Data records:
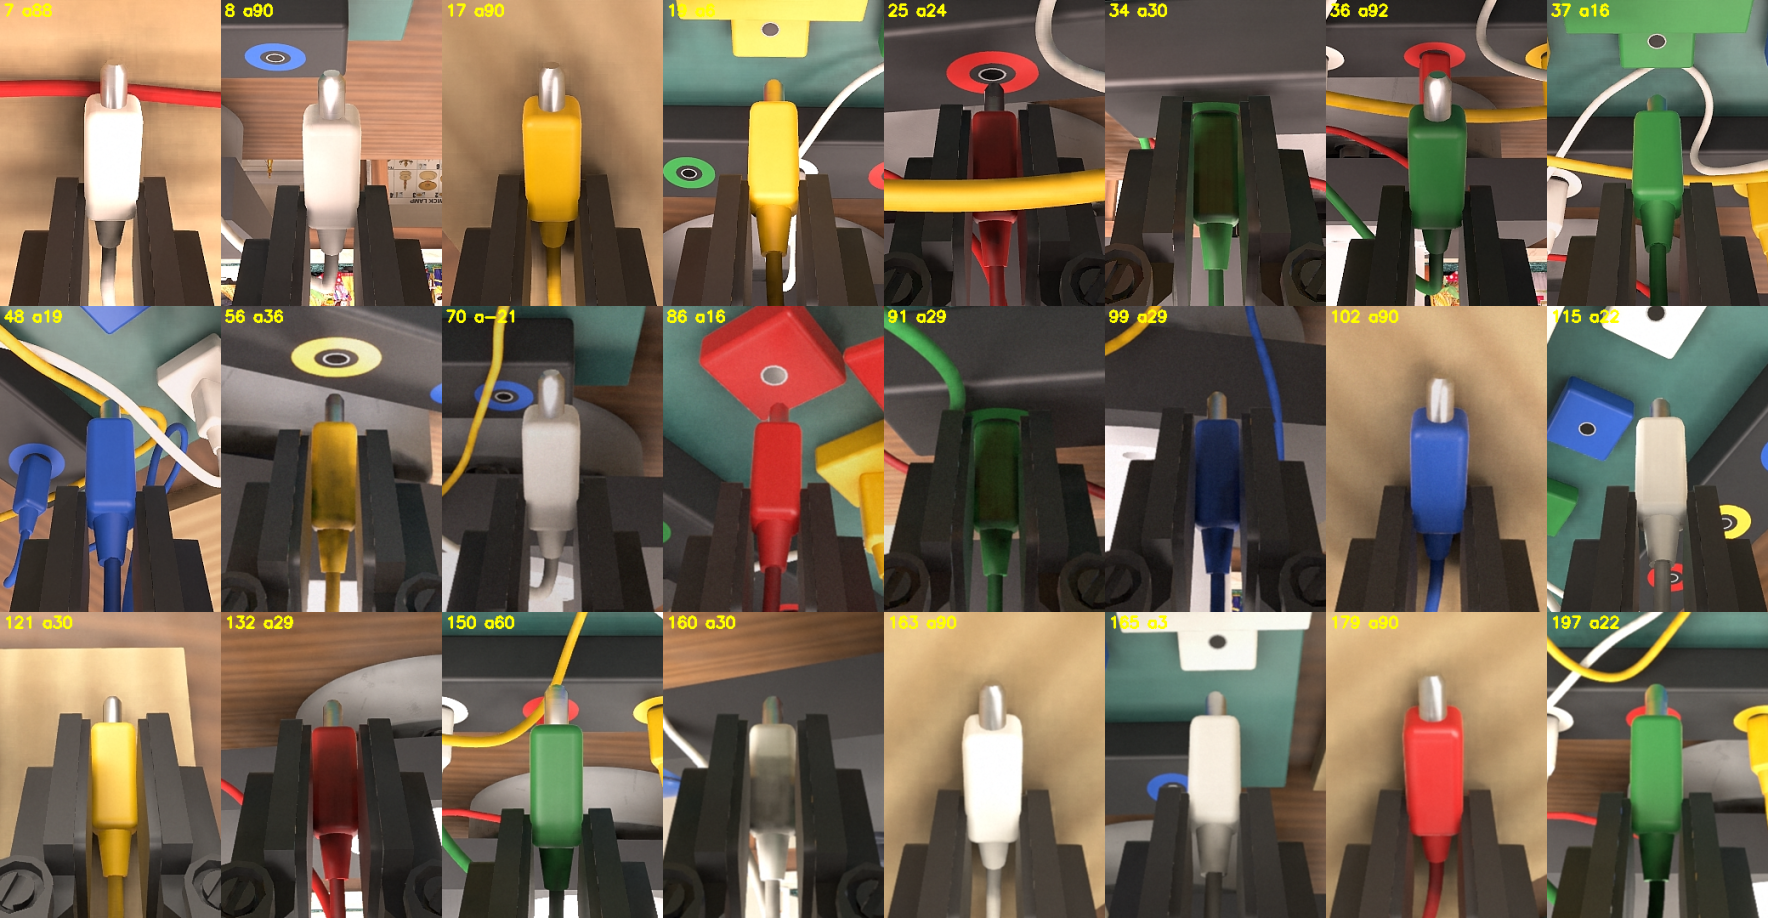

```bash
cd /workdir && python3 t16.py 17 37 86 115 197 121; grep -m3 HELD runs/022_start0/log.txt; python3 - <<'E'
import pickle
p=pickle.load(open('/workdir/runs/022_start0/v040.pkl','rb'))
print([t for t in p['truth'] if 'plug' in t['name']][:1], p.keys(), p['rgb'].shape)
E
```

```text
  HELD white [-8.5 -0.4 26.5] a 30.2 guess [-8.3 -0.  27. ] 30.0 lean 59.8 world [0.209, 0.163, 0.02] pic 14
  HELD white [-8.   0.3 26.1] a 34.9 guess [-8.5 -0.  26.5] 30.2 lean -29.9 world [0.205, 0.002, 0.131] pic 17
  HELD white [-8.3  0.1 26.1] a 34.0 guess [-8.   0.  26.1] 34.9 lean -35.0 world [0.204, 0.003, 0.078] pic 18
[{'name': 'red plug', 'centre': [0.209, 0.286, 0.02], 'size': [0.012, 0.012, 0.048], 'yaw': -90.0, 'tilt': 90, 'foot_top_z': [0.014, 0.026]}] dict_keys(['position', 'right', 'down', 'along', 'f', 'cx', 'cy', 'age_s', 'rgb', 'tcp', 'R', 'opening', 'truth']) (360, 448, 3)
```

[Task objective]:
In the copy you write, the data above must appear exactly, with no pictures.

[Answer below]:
```bash
cd /workdir && python3 t16.py 17 37 86 115 197 121; grep -m3 HELD runs/022_start0/log.txt; python3 - <<'E'
import pickle
p=pickle.load(open('/workdir/runs/022_start0/v040.pkl','rb'))
print([t for t in p['truth'] if 'plug' in t['name']][:1], p.keys(), p['rgb'].shape)
E
```

```text
  HELD white [-8.5 -0.4 26.5] a 30.2 guess [-8.3 -0.  27. ] 30.0 lean 59.8 world [0.209, 0.163, 0.02] pic 14
  HELD white [-8.   0.3 26.1] a 34.9 guess [-8.5 -0.  26.5] 30.2 lean -29.9 world [0.205, 0.002, 0.131] pic 17
  HELD white [-8.3  0.1 26.1] a 34.0 guess [-8.   0.  26.1] 34.9 lean -35.0 world [0.204, 0.003, 0.078] pic 18
[{'name': 'red plug', 'centre': [0.209, 0.286, 0.02], 'size': [0.012, 0.012, 0.048], 'yaw': -90.0, 'tilt': 90, 'foot_top_z': [0.014, 0.026]}] dict_keys(['position', 'right', 'down', 'along', 'f', 'cx', 'cy', 'age_s', 'rgb', 'tcp', 'R', 'opening', 'truth']) (360, 448, 3)
```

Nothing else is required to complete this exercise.